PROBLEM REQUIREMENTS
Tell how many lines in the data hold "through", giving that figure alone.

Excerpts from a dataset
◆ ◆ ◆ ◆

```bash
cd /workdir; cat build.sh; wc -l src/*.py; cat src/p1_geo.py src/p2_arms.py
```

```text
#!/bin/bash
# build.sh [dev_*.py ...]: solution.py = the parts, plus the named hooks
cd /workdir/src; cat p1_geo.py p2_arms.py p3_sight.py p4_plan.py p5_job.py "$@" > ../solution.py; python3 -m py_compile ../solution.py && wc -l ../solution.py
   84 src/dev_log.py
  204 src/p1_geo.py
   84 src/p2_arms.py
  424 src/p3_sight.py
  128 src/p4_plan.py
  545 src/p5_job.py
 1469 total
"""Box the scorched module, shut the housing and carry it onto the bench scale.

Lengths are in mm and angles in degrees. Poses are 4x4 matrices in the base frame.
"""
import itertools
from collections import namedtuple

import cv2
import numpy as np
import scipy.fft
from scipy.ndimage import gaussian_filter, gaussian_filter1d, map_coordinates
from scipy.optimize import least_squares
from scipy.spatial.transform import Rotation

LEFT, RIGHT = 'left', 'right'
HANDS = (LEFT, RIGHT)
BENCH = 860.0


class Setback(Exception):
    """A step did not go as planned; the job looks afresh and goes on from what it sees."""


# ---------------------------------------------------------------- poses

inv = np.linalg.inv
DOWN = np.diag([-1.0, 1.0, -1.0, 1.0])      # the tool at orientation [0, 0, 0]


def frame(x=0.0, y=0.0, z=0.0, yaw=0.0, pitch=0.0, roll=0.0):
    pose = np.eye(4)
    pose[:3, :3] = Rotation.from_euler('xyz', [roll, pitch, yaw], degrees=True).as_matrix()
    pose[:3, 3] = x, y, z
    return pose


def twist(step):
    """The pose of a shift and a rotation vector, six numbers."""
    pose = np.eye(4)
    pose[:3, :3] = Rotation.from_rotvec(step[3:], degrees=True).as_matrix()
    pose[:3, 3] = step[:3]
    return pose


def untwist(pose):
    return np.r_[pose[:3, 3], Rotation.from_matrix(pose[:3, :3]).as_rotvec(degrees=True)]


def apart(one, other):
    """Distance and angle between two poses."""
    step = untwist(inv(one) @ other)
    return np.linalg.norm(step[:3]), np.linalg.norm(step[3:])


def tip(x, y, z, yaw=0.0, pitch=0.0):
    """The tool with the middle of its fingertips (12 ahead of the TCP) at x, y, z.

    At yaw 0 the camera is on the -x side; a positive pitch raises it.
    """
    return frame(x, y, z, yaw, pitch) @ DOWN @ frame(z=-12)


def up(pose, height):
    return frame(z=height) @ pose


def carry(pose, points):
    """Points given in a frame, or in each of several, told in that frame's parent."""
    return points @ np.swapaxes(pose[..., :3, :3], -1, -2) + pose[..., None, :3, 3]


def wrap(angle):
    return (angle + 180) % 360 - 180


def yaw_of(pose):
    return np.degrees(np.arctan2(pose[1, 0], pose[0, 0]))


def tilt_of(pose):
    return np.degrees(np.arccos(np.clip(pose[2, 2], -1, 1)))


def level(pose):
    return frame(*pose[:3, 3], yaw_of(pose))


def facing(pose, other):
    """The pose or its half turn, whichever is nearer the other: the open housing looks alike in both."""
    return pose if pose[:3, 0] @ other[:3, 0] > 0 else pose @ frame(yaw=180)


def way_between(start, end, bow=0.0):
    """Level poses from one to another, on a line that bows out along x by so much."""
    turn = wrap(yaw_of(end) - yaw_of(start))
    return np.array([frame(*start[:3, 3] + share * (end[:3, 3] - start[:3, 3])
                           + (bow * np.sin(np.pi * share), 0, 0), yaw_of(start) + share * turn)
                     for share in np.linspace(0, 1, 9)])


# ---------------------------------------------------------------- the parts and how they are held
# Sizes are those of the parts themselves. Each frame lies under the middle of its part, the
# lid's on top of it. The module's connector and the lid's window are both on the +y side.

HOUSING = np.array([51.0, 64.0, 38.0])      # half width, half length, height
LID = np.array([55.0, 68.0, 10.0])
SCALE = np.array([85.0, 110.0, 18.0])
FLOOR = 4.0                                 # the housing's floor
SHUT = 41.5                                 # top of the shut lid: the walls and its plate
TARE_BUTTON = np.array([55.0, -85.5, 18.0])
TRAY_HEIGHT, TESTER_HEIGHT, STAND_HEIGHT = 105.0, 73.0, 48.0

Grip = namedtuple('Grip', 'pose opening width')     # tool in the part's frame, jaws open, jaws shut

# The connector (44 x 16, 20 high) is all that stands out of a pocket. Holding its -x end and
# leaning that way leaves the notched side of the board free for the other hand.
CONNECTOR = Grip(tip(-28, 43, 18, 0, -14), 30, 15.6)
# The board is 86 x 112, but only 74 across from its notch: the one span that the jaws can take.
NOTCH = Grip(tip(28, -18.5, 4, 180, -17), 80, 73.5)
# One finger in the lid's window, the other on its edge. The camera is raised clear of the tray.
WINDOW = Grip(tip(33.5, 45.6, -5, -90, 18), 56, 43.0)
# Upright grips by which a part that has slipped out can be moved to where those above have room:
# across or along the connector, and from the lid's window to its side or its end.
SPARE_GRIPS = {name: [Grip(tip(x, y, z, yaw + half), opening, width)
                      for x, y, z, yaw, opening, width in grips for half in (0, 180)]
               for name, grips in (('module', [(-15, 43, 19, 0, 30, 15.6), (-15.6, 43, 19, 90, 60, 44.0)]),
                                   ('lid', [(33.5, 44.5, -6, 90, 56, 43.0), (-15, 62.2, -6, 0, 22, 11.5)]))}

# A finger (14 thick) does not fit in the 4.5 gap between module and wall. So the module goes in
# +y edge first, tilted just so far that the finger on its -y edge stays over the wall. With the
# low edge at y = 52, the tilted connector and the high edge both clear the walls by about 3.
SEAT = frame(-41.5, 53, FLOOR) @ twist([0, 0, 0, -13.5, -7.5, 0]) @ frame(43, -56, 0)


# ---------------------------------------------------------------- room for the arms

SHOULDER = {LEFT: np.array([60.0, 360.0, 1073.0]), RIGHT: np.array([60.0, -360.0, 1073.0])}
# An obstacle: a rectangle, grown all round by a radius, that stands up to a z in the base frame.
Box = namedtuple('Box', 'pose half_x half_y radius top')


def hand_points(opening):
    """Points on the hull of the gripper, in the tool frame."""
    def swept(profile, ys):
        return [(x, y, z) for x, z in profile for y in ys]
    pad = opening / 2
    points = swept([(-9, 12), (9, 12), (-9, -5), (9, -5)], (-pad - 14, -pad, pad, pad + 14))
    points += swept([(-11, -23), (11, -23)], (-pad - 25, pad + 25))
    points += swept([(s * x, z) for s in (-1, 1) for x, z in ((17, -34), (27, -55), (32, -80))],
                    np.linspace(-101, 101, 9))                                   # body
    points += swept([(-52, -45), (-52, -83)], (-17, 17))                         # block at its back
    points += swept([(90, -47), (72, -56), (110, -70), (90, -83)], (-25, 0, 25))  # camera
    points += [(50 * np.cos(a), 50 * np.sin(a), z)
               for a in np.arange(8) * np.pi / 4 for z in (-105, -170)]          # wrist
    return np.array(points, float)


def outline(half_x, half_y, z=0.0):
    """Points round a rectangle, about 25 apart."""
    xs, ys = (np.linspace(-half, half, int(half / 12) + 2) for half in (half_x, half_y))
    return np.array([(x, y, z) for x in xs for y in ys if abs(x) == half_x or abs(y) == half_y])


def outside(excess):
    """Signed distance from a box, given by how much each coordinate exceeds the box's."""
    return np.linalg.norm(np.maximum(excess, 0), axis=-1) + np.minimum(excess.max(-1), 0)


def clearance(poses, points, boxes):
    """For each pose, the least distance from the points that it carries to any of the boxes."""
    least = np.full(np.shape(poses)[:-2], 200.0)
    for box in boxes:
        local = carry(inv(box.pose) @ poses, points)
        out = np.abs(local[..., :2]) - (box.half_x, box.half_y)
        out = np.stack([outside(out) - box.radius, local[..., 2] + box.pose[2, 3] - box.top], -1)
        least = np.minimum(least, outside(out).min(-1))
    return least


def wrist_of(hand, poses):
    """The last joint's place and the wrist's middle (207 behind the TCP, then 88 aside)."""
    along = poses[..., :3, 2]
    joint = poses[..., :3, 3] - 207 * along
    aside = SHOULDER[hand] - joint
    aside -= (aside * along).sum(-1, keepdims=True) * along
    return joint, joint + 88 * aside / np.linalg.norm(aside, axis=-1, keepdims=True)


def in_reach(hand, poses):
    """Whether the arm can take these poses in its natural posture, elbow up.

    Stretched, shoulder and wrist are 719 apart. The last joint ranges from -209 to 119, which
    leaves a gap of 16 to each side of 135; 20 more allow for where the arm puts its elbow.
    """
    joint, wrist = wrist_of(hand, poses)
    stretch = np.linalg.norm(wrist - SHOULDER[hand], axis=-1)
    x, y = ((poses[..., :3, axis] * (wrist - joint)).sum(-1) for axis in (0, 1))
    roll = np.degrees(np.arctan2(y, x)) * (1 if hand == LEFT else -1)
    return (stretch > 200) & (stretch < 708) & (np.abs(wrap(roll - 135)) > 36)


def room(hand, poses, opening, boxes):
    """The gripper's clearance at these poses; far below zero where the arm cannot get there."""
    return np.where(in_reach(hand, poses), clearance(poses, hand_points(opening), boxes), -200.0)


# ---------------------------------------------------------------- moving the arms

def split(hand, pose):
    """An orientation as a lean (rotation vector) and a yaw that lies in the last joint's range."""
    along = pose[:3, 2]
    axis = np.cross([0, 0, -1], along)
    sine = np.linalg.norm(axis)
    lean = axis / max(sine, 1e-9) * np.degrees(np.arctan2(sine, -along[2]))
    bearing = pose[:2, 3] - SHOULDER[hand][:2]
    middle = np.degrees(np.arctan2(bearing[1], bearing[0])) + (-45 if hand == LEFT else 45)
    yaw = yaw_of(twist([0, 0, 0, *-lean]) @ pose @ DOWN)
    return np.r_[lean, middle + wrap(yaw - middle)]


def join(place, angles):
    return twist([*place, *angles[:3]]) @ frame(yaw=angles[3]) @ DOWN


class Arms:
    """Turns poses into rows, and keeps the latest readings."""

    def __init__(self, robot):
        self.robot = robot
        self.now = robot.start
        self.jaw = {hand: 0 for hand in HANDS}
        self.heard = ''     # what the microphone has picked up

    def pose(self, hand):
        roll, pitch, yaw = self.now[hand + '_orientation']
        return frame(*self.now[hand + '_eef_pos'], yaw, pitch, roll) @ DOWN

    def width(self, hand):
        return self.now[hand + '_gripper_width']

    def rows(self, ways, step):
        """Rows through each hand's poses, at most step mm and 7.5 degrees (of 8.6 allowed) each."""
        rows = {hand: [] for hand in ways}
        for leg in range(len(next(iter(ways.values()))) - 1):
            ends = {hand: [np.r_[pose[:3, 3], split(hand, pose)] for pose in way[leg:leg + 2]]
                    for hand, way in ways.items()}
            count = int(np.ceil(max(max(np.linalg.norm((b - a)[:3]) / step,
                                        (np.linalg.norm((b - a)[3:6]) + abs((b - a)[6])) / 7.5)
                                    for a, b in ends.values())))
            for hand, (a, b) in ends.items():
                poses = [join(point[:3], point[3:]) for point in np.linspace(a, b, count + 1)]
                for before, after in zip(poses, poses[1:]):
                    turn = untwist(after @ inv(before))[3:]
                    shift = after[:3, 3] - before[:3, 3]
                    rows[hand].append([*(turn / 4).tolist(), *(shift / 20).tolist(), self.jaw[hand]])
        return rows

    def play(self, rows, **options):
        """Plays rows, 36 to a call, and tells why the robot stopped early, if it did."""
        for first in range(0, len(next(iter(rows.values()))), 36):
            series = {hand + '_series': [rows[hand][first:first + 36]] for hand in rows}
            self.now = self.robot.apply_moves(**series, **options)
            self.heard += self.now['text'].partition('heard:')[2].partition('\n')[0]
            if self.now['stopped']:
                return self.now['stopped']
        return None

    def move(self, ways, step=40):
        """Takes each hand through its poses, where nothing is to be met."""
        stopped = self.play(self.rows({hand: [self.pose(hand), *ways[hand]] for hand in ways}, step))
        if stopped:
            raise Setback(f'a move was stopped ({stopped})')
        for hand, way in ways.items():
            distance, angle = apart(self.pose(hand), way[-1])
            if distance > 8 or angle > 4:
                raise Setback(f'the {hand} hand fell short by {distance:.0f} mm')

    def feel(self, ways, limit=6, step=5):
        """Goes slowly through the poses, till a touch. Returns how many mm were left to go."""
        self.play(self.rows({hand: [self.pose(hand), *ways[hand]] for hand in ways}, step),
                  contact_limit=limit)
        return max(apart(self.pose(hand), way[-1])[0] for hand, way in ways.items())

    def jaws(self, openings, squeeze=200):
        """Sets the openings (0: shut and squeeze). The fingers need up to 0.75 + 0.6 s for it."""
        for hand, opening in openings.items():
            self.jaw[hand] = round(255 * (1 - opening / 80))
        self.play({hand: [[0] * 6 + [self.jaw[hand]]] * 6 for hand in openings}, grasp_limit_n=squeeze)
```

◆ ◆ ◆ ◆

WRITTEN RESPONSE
3